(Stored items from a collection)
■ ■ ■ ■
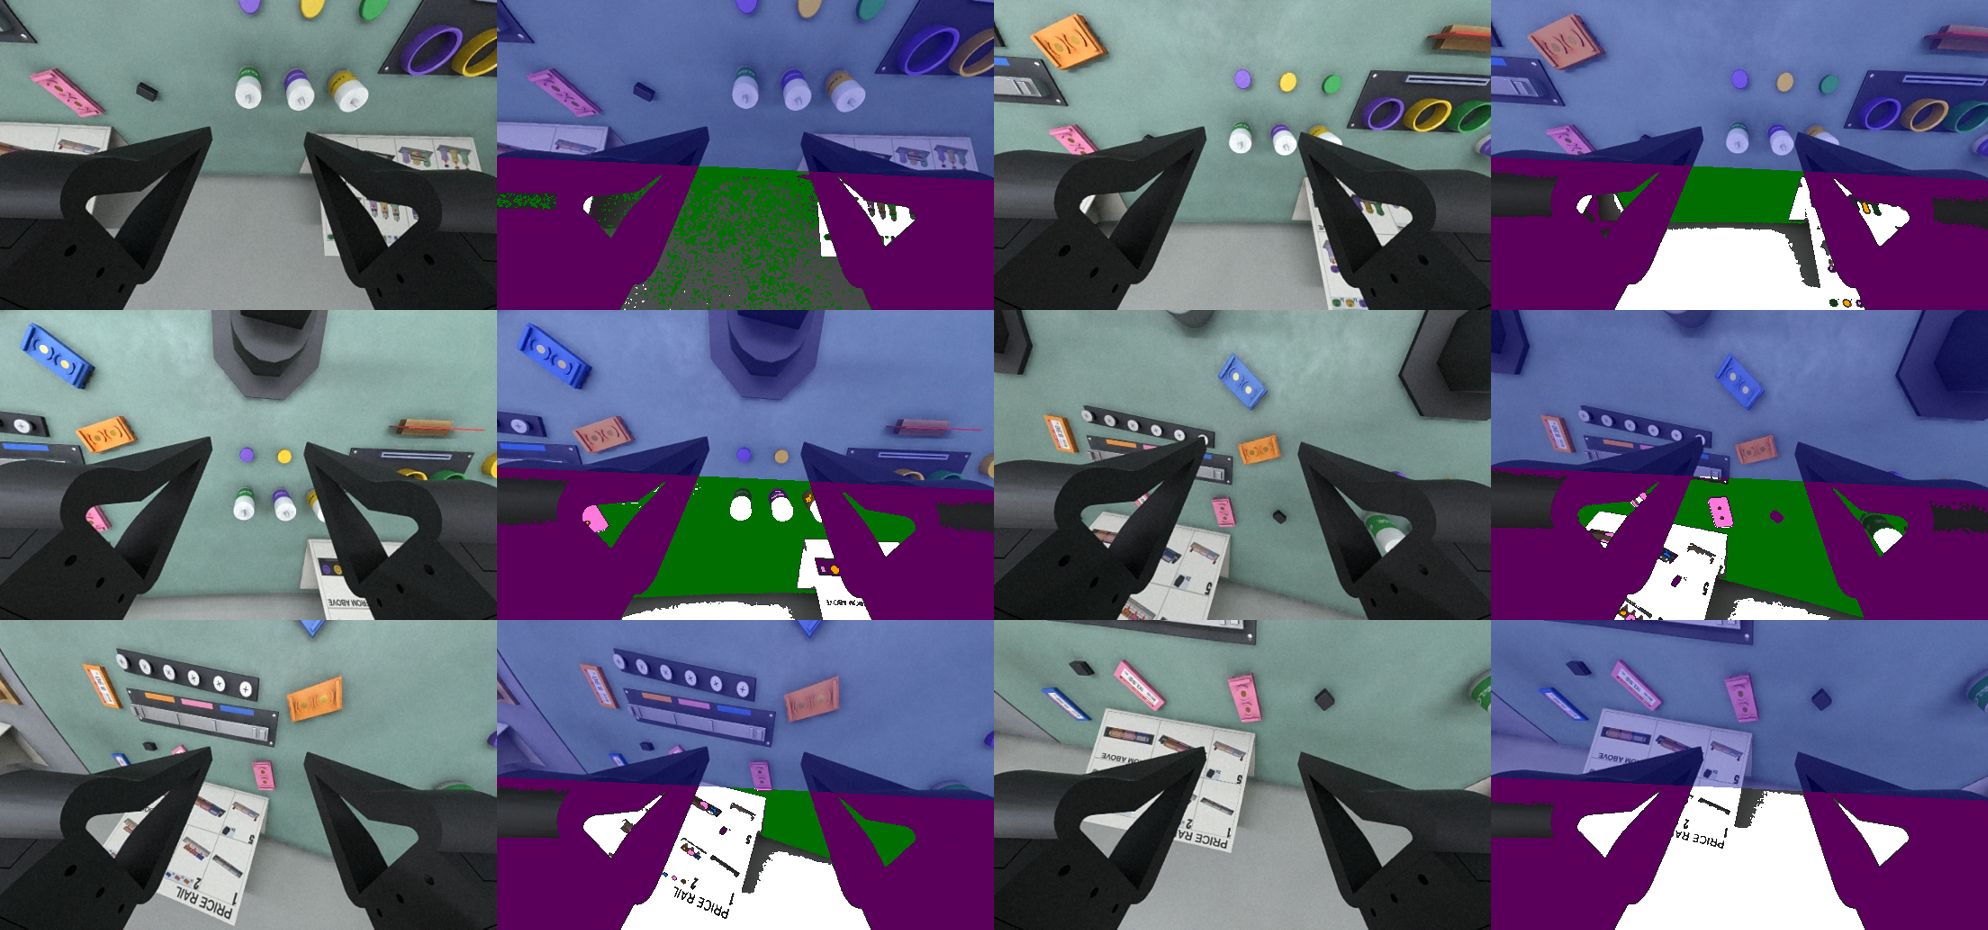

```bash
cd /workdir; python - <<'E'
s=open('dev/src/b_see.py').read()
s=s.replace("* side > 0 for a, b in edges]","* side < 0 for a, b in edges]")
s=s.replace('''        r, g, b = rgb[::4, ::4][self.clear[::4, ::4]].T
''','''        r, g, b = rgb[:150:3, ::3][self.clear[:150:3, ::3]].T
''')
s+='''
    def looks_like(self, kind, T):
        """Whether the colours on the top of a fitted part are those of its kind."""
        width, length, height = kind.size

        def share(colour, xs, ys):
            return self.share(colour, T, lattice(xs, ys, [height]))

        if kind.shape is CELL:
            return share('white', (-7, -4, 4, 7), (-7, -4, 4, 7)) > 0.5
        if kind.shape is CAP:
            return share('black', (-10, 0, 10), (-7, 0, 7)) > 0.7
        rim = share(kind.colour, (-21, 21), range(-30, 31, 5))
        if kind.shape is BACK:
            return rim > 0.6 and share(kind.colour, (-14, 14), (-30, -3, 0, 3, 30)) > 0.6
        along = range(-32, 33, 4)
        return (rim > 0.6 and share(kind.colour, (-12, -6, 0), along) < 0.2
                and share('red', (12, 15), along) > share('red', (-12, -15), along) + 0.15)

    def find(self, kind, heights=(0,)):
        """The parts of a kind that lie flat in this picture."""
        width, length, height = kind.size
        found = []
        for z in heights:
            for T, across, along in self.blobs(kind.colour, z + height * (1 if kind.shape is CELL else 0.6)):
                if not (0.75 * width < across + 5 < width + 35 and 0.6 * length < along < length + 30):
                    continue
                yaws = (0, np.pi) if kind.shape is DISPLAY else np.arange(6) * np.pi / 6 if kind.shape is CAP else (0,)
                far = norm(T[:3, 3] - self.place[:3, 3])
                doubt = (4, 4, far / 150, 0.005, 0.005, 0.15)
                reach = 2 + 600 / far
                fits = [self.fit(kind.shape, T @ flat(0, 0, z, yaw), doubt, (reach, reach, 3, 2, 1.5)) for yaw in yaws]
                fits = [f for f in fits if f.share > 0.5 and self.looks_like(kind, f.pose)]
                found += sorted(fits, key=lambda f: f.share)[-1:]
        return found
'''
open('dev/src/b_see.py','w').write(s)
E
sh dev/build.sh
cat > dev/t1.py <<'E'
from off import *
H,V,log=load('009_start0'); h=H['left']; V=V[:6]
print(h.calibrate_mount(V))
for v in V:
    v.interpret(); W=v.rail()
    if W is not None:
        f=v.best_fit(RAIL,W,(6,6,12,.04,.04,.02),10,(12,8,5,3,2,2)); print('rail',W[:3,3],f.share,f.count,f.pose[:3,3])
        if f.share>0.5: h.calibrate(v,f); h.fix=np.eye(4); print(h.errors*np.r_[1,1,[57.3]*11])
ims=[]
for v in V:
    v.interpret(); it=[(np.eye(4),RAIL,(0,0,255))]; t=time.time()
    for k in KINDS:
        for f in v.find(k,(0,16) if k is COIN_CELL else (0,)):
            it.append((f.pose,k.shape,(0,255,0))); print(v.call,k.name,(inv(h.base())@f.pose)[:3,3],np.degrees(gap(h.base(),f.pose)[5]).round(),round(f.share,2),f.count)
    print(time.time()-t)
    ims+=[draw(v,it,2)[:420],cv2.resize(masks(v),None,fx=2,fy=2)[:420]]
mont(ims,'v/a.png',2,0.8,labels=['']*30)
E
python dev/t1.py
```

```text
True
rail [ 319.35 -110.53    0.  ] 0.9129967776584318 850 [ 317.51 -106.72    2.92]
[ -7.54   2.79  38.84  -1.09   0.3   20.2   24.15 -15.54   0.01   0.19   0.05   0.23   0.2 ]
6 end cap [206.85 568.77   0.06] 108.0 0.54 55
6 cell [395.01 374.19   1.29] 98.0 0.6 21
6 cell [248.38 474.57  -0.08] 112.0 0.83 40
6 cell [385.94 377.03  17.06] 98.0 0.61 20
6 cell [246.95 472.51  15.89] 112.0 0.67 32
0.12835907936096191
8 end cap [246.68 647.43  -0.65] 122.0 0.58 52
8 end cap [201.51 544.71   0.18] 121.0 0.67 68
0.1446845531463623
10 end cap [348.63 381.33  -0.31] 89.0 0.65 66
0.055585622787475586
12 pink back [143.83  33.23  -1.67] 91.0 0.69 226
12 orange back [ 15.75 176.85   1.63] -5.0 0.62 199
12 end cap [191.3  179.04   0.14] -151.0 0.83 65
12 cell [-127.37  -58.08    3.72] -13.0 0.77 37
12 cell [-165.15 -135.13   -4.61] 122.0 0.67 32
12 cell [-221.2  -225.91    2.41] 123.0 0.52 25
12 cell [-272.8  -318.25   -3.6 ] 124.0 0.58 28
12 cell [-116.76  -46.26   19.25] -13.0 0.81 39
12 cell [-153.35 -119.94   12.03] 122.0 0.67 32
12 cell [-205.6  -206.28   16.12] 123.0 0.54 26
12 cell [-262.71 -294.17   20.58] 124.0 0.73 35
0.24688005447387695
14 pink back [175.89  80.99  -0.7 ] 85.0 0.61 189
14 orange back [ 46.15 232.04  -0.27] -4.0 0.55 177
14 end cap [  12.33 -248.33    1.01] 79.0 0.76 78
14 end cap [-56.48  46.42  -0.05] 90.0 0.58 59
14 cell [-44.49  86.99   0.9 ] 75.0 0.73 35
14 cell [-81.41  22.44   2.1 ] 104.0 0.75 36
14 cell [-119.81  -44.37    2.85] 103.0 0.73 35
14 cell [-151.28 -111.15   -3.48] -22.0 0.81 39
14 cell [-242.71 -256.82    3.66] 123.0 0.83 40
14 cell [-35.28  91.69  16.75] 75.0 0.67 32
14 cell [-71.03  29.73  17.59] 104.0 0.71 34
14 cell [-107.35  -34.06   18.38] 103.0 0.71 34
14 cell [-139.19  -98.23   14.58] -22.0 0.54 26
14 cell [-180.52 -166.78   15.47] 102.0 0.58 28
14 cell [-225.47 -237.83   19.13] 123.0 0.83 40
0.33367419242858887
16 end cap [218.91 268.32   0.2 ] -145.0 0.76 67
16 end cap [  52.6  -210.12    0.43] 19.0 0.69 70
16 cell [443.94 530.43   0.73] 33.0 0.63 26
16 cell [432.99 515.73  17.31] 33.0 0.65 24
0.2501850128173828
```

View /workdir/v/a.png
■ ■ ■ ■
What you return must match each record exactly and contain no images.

```bash
cd /workdir; python - <<'E'
s=open('dev/src/b_see.py').read()
s=s.replace("* side > 0 for a, b in edges]","* side < 0 for a, b in edges]")
s=s.replace('''        r, g, b = rgb[::4, ::4][self.clear[::4, ::4]].T
''','''        r, g, b = rgb[:150:3, ::3][self.clear[:150:3, ::3]].T
''')
s+='''
    def looks_like(self, kind, T):
        """Whether the colours on the top of a fitted part are those of its kind."""
        width, length, height = kind.size

        def share(colour, xs, ys):
            return self.share(colour, T, lattice(xs, ys, [height]))

        if kind.shape is CELL:
            return share('white', (-7, -4, 4, 7), (-7, -4, 4, 7)) > 0.5
        if kind.shape is CAP:
            return share('black', (-10, 0, 10), (-7, 0, 7)) > 0.7
        rim = share(kind.colour, (-21, 21), range(-30, 31, 5))
        if kind.shape is BACK:
            return rim > 0.6 and share(kind.colour, (-14, 14), (-30, -3, 0, 3, 30)) > 0.6
        along = range(-32, 33, 4)
        return (rim > 0.6 and share(kind.colour, (-12, -6, 0), along) < 0.2
                and share('red', (12, 15), along) > share('red', (-12, -15), along) + 0.15)

    def find(self, kind, heights=(0,)):
        """The parts of a kind that lie flat in this picture."""
        width, length, height = kind.size
        found = []
        for z in heights:
            for T, across, along in self.blobs(kind.colour, z + height * (1 if kind.shape is CELL else 0.6)):
                if not (0.75 * width < across + 5 < width + 35 and 0.6 * length < along < length + 30):
                    continue
                yaws = (0, np.pi) if kind.shape is DISPLAY else np.arange(6) * np.pi / 6 if kind.shape is CAP else (0,)
                far = norm(T[:3, 3] - self.place[:3, 3])
                doubt = (4, 4, far / 150, 0.005, 0.005, 0.15)
                reach = 2 + 600 / far
                fits = [self.fit(kind.shape, T @ flat(0, 0, z, yaw), doubt, (reach, reach, 3, 2, 1.5)) for yaw in yaws]
                fits = [f for f in fits if f.share > 0.5 and self.looks_like(kind, f.pose)]
                found += sorted(fits, key=lambda f: f.share)[-1:]
        return found
'''
open('dev/src/b_see.py','w').write(s)
E
sh dev/build.sh
cat > dev/t1.py <<'E'
from off import *
H,V,log=load('009_start0'); h=H['left']; V=V[:6]
print(h.calibrate_mount(V))
for v in V:
    v.interpret(); W=v.rail()
    if W is not None:
        f=v.best_fit(RAIL,W,(6,6,12,.04,.04,.02),10,(12,8,5,3,2,2)); print('rail',W[:3,3],f.share,f.count,f.pose[:3,3])
        if f.share>0.5: h.calibrate(v,f); h.fix=np.eye(4); print(h.errors*np.r_[1,1,[57.3]*11])
ims=[]
for v in V:
    v.interpret(); it=[(np.eye(4),RAIL,(0,0,255))]; t=time.time()
    for k in KINDS:
        for f in v.find(k,(0,16) if k is COIN_CELL else (0,)):
            it.append((f.pose,k.shape,(0,255,0))); print(v.call,k.name,(inv(h.base())@f.pose)[:3,3],np.degrees(gap(h.base(),f.pose)[5]).round(),round(f.share,2),f.count)
    print(time.time()-t)
    ims+=[draw(v,it,2)[:420],cv2.resize(masks(v),None,fx=2,fy=2)[:420]]
mont(ims,'v/a.png',2,0.8,labels=['']*30)
E
python dev/t1.py
```

```text
True
rail [ 319.35 -110.53    0.  ] 0.9129967776584318 850 [ 317.51 -106.72    2.92]
[ -7.54   2.79  38.84  -1.09   0.3   20.2   24.15 -15.54   0.01   0.19   0.05   0.23   0.2 ]
6 end cap [206.85 568.77   0.06] 108.0 0.54 55
6 cell [395.01 374.19   1.29] 98.0 0.6 21
6 cell [248.38 474.57  -0.08] 112.0 0.83 40
6 cell [385.94 377.03  17.06] 98.0 0.61 20
6 cell [246.95 472.51  15.89] 112.0 0.67 32
0.12835907936096191
8 end cap [246.68 647.43  -0.65] 122.0 0.58 52
8 end cap [201.51 544.71   0.18] 121.0 0.67 68
0.1446845531463623
10 end cap [348.63 381.33  -0.31] 89.0 0.65 66
0.055585622787475586
12 pink back [143.83  33.23  -1.67] 91.0 0.69 226
12 orange back [ 15.75 176.85   1.63] -5.0 0.62 199
12 end cap [191.3  179.04   0.14] -151.0 0.83 65
12 cell [-127.37  -58.08    3.72] -13.0 0.77 37
12 cell [-165.15 -135.13   -4.61] 122.0 0.67 32
12 cell [-221.2  -225.91    2.41] 123.0 0.52 25
12 cell [-272.8  -318.25   -3.6 ] 124.0 0.58 28
12 cell [-116.76  -46.26   19.25] -13.0 0.81 39
12 cell [-153.35 -119.94   12.03] 122.0 0.67 32
12 cell [-205.6  -206.28   16.12] 123.0 0.54 26
12 cell [-262.71 -294.17   20.58] 124.0 0.73 35
0.24688005447387695
14 pink back [175.89  80.99  -0.7 ] 85.0 0.61 189
14 orange back [ 46.15 232.04  -0.27] -4.0 0.55 177
14 end cap [  12.33 -248.33    1.01] 79.0 0.76 78
14 end cap [-56.48  46.42  -0.05] 90.0 0.58 59
14 cell [-44.49  86.99   0.9 ] 75.0 0.73 35
14 cell [-81.41  22.44   2.1 ] 104.0 0.75 36
14 cell [-119.81  -44.37    2.85] 103.0 0.73 35
14 cell [-151.28 -111.15   -3.48] -22.0 0.81 39
14 cell [-242.71 -256.82    3.66] 123.0 0.83 40
14 cell [-35.28  91.69  16.75] 75.0 0.67 32
14 cell [-71.03  29.73  17.59] 104.0 0.71 34
14 cell [-107.35  -34.06   18.38] 103.0 0.71 34
14 cell [-139.19  -98.23   14.58] -22.0 0.54 26
14 cell [-180.52 -166.78   15.47] 102.0 0.58 28
14 cell [-225.47 -237.83   19.13] 123.0 0.83 40
0.33367419242858887
16 end cap [218.91 268.32   0.2 ] -145.0 0.76 67
16 end cap [  52.6  -210.12    0.43] 19.0 0.69 70
16 cell [443.94 530.43   0.73] 33.0 0.63 26
16 cell [432.99 515.73  17.31] 33.0 0.65 24
0.2501850128173828
```

View /workdir/v/a.png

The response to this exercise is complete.